Most notably, although not quite as celebrated, North Bay Battalion defender Cam Dineen (2016) made a massive move up the rankings. Slotted at 117th of North American Skaters at mid-term, Dineen now finds himself positioned at a far more attractive position of 39th – ahead of such notables as Adam Mascherin, Will Bitten, and Simon Stransky. While it certainly does not guarantee draft position, this type of a rise up the meter is certain to bring a smile to the young man’s face.
The most productive of North Bay’s defense corps, Dineen is a defender who relies on his mobility and his skill in driving the play. Though lacking in size and strength, as he struggles to win battles in the corner, the New Jersey native displays sound positioning in his own end.
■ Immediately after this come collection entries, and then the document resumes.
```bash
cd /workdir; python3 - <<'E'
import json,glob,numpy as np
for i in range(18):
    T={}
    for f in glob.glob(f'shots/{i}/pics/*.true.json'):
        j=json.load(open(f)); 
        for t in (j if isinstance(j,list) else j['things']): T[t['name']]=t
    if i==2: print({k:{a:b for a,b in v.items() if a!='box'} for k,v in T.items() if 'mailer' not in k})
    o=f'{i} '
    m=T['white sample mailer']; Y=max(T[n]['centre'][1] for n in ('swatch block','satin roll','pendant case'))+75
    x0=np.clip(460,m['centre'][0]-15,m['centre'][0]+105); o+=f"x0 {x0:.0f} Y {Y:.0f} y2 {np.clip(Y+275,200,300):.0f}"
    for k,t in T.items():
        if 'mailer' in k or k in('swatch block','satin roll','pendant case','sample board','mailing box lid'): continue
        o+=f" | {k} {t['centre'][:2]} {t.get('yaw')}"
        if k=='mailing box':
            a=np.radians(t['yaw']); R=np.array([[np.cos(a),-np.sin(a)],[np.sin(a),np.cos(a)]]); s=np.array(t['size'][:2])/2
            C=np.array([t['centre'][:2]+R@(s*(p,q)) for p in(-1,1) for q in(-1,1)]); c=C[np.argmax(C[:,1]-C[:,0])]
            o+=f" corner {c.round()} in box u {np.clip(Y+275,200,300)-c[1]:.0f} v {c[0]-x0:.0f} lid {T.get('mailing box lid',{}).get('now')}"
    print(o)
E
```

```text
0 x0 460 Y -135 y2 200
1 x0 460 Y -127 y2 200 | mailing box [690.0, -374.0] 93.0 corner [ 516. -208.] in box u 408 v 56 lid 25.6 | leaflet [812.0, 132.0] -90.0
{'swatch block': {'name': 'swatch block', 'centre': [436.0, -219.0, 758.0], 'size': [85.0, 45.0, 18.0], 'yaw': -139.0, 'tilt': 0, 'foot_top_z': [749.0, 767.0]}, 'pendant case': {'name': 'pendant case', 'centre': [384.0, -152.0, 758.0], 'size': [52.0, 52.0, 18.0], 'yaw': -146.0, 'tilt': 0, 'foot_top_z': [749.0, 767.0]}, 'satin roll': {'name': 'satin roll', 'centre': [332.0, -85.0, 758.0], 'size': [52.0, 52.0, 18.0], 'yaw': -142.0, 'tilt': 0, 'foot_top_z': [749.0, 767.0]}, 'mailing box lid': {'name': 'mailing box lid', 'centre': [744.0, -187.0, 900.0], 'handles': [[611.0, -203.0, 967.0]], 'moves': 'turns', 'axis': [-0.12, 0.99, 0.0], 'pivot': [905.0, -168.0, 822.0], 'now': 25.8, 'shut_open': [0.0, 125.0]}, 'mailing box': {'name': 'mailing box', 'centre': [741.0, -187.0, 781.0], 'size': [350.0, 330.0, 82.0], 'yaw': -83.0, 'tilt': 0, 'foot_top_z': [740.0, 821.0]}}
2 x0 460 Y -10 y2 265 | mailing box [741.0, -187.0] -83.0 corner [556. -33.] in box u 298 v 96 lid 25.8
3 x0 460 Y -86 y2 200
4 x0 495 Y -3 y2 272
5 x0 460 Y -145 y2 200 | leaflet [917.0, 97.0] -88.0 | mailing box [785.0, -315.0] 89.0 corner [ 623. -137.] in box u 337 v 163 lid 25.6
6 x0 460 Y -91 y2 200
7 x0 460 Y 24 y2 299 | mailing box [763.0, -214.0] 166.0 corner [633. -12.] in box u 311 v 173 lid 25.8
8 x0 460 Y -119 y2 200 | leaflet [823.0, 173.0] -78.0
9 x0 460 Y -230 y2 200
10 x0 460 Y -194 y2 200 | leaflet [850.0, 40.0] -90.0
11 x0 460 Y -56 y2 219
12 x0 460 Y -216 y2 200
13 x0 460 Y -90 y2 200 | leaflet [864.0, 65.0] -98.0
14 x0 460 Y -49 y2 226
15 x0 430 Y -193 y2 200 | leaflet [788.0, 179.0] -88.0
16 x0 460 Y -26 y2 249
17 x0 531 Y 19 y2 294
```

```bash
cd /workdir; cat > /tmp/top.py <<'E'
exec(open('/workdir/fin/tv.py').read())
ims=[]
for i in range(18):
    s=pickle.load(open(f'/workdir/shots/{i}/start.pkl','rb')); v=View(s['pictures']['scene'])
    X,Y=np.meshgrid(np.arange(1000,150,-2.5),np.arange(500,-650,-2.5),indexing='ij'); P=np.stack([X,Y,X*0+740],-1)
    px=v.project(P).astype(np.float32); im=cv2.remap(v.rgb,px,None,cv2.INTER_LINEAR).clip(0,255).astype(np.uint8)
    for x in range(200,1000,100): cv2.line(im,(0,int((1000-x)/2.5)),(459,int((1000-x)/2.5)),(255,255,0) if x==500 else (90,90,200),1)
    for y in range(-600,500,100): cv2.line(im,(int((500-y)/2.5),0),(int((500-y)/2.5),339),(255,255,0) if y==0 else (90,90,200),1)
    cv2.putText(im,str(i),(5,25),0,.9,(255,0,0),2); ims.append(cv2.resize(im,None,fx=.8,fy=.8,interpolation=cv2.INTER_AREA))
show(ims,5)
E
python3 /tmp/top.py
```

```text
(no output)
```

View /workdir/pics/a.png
This is encouraging – while he can add strength to his 5-11 frame, which time and dedication should bring, having a head for the game is a more difficult trait to acquire.
Likely to find himself drafted somewhere in the third or fourth rounds, the Battalion rearguard should bring a sound defensive game that will take some time to round to form. Though capable of putting up solid offensive numbers, it is a continuing aspect of his game that he will continue to improve upon. At first blush, his ceiling seems to land him as a second-pairing defenseman in the NHL after some years learning his craft. A spot in North Bay will benefit him, as they look to remain a solid OHL team next season, when he will be relied upon in all situations.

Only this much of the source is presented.